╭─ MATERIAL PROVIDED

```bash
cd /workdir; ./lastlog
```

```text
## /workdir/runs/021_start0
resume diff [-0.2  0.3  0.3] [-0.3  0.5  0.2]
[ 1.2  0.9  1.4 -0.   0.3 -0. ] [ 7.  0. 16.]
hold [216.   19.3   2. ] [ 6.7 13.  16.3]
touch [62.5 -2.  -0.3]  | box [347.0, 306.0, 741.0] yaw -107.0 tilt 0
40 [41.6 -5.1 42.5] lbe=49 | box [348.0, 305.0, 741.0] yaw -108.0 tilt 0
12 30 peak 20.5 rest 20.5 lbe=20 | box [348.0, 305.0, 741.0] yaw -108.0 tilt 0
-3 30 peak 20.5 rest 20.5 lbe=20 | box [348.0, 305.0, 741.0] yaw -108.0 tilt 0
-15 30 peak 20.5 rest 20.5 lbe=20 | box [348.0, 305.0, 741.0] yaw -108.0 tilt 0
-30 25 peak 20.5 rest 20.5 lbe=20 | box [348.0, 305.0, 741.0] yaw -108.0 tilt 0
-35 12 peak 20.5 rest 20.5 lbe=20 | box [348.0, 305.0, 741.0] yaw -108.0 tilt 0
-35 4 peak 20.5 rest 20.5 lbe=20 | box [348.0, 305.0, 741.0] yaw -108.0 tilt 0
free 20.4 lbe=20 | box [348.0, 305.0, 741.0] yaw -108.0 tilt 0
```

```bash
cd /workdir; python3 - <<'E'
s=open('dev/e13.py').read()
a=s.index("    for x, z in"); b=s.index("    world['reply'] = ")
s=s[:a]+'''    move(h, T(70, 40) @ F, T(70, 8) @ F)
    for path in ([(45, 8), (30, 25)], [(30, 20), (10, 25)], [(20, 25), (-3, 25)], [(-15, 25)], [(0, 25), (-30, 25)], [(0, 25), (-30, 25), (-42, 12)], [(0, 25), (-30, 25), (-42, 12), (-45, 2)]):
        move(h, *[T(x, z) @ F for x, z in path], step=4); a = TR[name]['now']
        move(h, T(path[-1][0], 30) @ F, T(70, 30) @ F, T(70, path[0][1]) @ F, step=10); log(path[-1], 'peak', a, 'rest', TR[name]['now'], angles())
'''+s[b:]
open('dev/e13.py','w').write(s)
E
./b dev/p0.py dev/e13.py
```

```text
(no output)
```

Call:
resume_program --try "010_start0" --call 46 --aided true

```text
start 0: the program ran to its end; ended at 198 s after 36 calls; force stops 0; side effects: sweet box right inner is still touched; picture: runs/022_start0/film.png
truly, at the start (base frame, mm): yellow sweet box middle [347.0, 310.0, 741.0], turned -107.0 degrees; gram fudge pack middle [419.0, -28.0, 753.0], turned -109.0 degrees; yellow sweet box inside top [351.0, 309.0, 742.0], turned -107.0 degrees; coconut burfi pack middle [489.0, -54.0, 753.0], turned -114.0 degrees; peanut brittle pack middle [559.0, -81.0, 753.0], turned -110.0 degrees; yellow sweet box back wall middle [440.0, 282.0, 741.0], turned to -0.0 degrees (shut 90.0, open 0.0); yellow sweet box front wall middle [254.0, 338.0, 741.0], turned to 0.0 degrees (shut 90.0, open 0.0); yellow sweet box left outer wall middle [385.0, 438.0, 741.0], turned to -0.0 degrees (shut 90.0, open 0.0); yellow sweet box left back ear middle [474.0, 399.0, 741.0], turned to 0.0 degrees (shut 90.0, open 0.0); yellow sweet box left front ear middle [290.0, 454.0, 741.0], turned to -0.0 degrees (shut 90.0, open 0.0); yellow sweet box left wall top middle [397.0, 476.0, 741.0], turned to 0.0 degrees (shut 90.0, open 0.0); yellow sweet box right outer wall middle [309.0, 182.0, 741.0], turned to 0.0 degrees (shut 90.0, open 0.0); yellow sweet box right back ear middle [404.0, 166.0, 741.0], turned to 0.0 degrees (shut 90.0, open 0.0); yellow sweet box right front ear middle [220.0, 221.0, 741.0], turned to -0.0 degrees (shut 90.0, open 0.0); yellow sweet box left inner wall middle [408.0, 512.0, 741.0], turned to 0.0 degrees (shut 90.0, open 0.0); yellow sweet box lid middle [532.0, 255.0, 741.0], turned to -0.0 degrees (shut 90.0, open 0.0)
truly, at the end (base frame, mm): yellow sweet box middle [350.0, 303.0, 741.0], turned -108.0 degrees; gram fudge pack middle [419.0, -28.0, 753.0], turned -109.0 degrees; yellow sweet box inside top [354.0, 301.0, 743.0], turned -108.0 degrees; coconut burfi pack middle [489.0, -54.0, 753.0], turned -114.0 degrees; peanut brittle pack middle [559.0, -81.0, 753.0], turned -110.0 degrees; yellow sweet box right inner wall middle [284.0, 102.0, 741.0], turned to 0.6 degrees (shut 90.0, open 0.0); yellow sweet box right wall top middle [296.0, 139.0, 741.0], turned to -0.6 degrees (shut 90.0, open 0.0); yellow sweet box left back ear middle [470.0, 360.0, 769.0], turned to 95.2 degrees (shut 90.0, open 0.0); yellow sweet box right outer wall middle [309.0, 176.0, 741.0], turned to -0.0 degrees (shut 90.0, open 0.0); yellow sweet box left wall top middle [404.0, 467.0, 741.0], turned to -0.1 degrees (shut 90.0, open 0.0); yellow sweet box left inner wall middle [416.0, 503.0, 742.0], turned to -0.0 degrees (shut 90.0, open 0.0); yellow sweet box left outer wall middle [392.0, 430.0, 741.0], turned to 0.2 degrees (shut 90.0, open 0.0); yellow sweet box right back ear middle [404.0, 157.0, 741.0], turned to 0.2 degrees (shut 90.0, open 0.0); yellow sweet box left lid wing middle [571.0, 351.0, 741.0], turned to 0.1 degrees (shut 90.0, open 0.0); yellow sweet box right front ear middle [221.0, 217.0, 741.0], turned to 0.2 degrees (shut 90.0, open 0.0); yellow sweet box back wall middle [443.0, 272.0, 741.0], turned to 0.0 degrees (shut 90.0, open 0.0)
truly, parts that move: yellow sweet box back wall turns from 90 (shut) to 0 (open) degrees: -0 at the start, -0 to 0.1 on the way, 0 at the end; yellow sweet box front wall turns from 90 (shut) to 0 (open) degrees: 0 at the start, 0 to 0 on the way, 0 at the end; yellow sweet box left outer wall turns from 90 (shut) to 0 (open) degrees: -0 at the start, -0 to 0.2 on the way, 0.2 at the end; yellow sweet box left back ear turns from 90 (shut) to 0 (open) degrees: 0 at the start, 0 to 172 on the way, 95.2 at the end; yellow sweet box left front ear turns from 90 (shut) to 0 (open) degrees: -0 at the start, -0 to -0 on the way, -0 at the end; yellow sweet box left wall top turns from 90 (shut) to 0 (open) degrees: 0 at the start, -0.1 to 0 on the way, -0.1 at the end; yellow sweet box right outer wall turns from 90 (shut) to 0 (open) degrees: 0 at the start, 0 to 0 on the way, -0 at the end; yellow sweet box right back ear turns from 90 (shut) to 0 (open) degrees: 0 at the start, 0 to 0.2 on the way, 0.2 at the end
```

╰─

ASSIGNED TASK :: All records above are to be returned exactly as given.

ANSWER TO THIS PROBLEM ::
```bash
cd /workdir; ./lastlog
```

```text
## /workdir/runs/021_start0
resume diff [-0.2  0.3  0.3] [-0.3  0.5  0.2]
[ 1.2  0.9  1.4 -0.   0.3 -0. ] [ 7.  0. 16.]
hold [216.   19.3   2. ] [ 6.7 13.  16.3]
touch [62.5 -2.  -0.3]  | box [347.0, 306.0, 741.0] yaw -107.0 tilt 0
40 [41.6 -5.1 42.5] lbe=49 | box [348.0, 305.0, 741.0] yaw -108.0 tilt 0
12 30 peak 20.5 rest 20.5 lbe=20 | box [348.0, 305.0, 741.0] yaw -108.0 tilt 0
-3 30 peak 20.5 rest 20.5 lbe=20 | box [348.0, 305.0, 741.0] yaw -108.0 tilt 0
-15 30 peak 20.5 rest 20.5 lbe=20 | box [348.0, 305.0, 741.0] yaw -108.0 tilt 0
-30 25 peak 20.5 rest 20.5 lbe=20 | box [348.0, 305.0, 741.0] yaw -108.0 tilt 0
-35 12 peak 20.5 rest 20.5 lbe=20 | box [348.0, 305.0, 741.0] yaw -108.0 tilt 0
-35 4 peak 20.5 rest 20.5 lbe=20 | box [348.0, 305.0, 741.0] yaw -108.0 tilt 0
free 20.4 lbe=20 | box [348.0, 305.0, 741.0] yaw -108.0 tilt 0
```

```bash
cd /workdir; python3 - <<'E'
s=open('dev/e13.py').read()
a=s.index("    for x, z in"); b=s.index("    world['reply'] = ")
s=s[:a]+'''    move(h, T(70, 40) @ F, T(70, 8) @ F)
    for path in ([(45, 8), (30, 25)], [(30, 20), (10, 25)], [(20, 25), (-3, 25)], [(-15, 25)], [(0, 25), (-30, 25)], [(0, 25), (-30, 25), (-42, 12)], [(0, 25), (-30, 25), (-42, 12), (-45, 2)]):
        move(h, *[T(x, z) @ F for x, z in path], step=4); a = TR[name]['now']
        move(h, T(path[-1][0], 30) @ F, T(70, 30) @ F, T(70, path[0][1]) @ F, step=10); log(path[-1], 'peak', a, 'rest', TR[name]['now'], angles())
'''+s[b:]
open('dev/e13.py','w').write(s)
E
./b dev/p0.py dev/e13.py
```

```text
(no output)
```

Call:
resume_program --try "010_start0" --call 46 --aided true

```text
start 0: the program ran to its end; ended at 198 s after 36 calls; force stops 0; side effects: sweet box right inner is still touched; picture: runs/022_start0/film.png
truly, at the start (base frame, mm): yellow sweet box middle [347.0, 310.0, 741.0], turned -107.0 degrees; gram fudge pack middle [419.0, -28.0, 753.0], turned -109.0 degrees; yellow sweet box inside top [351.0, 309.0, 742.0], turned -107.0 degrees; coconut burfi pack middle [489.0, -54.0, 753.0], turned -114.0 degrees; peanut brittle pack middle [559.0, -81.0, 753.0], turned -110.0 degrees; yellow sweet box back wall middle [440.0, 282.0, 741.0], turned to -0.0 degrees (shut 90.0, open 0.0); yellow sweet box front wall middle [254.0, 338.0, 741.0], turned to 0.0 degrees (shut 90.0, open 0.0); yellow sweet box left outer wall middle [385.0, 438.0, 741.0], turned to -0.0 degrees (shut 90.0, open 0.0); yellow sweet box left back ear middle [474.0, 399.0, 741.0], turned to 0.0 degrees (shut 90.0, open 0.0); yellow sweet box left front ear middle [290.0, 454.0, 741.0], turned to -0.0 degrees (shut 90.0, open 0.0); yellow sweet box left wall top middle [397.0, 476.0, 741.0], turned to 0.0 degrees (shut 90.0, open 0.0); yellow sweet box right outer wall middle [309.0, 182.0, 741.0], turned to 0.0 degrees (shut 90.0, open 0.0); yellow sweet box right back ear middle [404.0, 166.0, 741.0], turned to 0.0 degrees (shut 90.0, open 0.0); yellow sweet box right front ear middle [220.0, 221.0, 741.0], turned to -0.0 degrees (shut 90.0, open 0.0); yellow sweet box left inner wall middle [408.0, 512.0, 741.0], turned to 0.0 degrees (shut 90.0, open 0.0); yellow sweet box lid middle [532.0, 255.0, 741.0], turned to -0.0 degrees (shut 90.0, open 0.0)
truly, at the end (base frame, mm): yellow sweet box middle [350.0, 303.0, 741.0], turned -108.0 degrees; gram fudge pack middle [419.0, -28.0, 753.0], turned -109.0 degrees; yellow sweet box inside top [354.0, 301.0, 743.0], turned -108.0 degrees; coconut burfi pack middle [489.0, -54.0, 753.0], turned -114.0 degrees; peanut brittle pack middle [559.0, -81.0, 753.0], turned -110.0 degrees; yellow sweet box right inner wall middle [284.0, 102.0, 741.0], turned to 0.6 degrees (shut 90.0, open 0.0); yellow sweet box right wall top middle [296.0, 139.0, 741.0], turned to -0.6 degrees (shut 90.0, open 0.0); yellow sweet box left back ear middle [470.0, 360.0, 769.0], turned to 95.2 degrees (shut 90.0, open 0.0); yellow sweet box right outer wall middle [309.0, 176.0, 741.0], turned to -0.0 degrees (shut 90.0, open 0.0); yellow sweet box left wall top middle [404.0, 467.0, 741.0], turned to -0.1 degrees (shut 90.0, open 0.0); yellow sweet box left inner wall middle [416.0, 503.0, 742.0], turned to -0.0 degrees (shut 90.0, open 0.0); yellow sweet box left outer wall middle [392.0, 430.0, 741.0], turned to 0.2 degrees (shut 90.0, open 0.0); yellow sweet box right back ear middle [404.0, 157.0, 741.0], turned to 0.2 degrees (shut 90.0, open 0.0); yellow sweet box left lid wing middle [571.0, 351.0, 741.0], turned to 0.1 degrees (shut 90.0, open 0.0); yellow sweet box right front ear middle [221.0, 217.0, 741.0], turned to 0.2 degrees (shut 90.0, open 0.0); yellow sweet box back wall middle [443.0, 272.0, 741.0], turned to 0.0 degrees (shut 90.0, open 0.0)
truly, parts that move: yellow sweet box back wall turns from 90 (shut) to 0 (open) degrees: -0 at the start, -0 to 0.1 on the way, 0 at the end; yellow sweet box front wall turns from 90 (shut) to 0 (open) degrees: 0 at the start, 0 to 0 on the way, 0 at the end; yellow sweet box left outer wall turns from 90 (shut) to 0 (open) degrees: -0 at the start, -0 to 0.2 on the way, 0.2 at the end; yellow sweet box left back ear turns from 90 (shut) to 0 (open) degrees: 0 at the start, 0 to 172 on the way, 95.2 at the end; yellow sweet box left front ear turns from 90 (shut) to 0 (open) degrees: -0 at the start, -0 to -0 on the way, -0 at the end; yellow sweet box left wall top turns from 90 (shut) to 0 (open) degrees: 0 at the start, -0.1 to 0 on the way, -0.1 at the end; yellow sweet box right outer wall turns from 90 (shut) to 0 (open) degrees: 0 at the start, 0 to 0 on the way, -0 at the end; yellow sweet box right back ear turns from 90 (shut) to 0 (open) degrees: 0 at the start, 0 to 0.2 on the way, 0.2 at the end
```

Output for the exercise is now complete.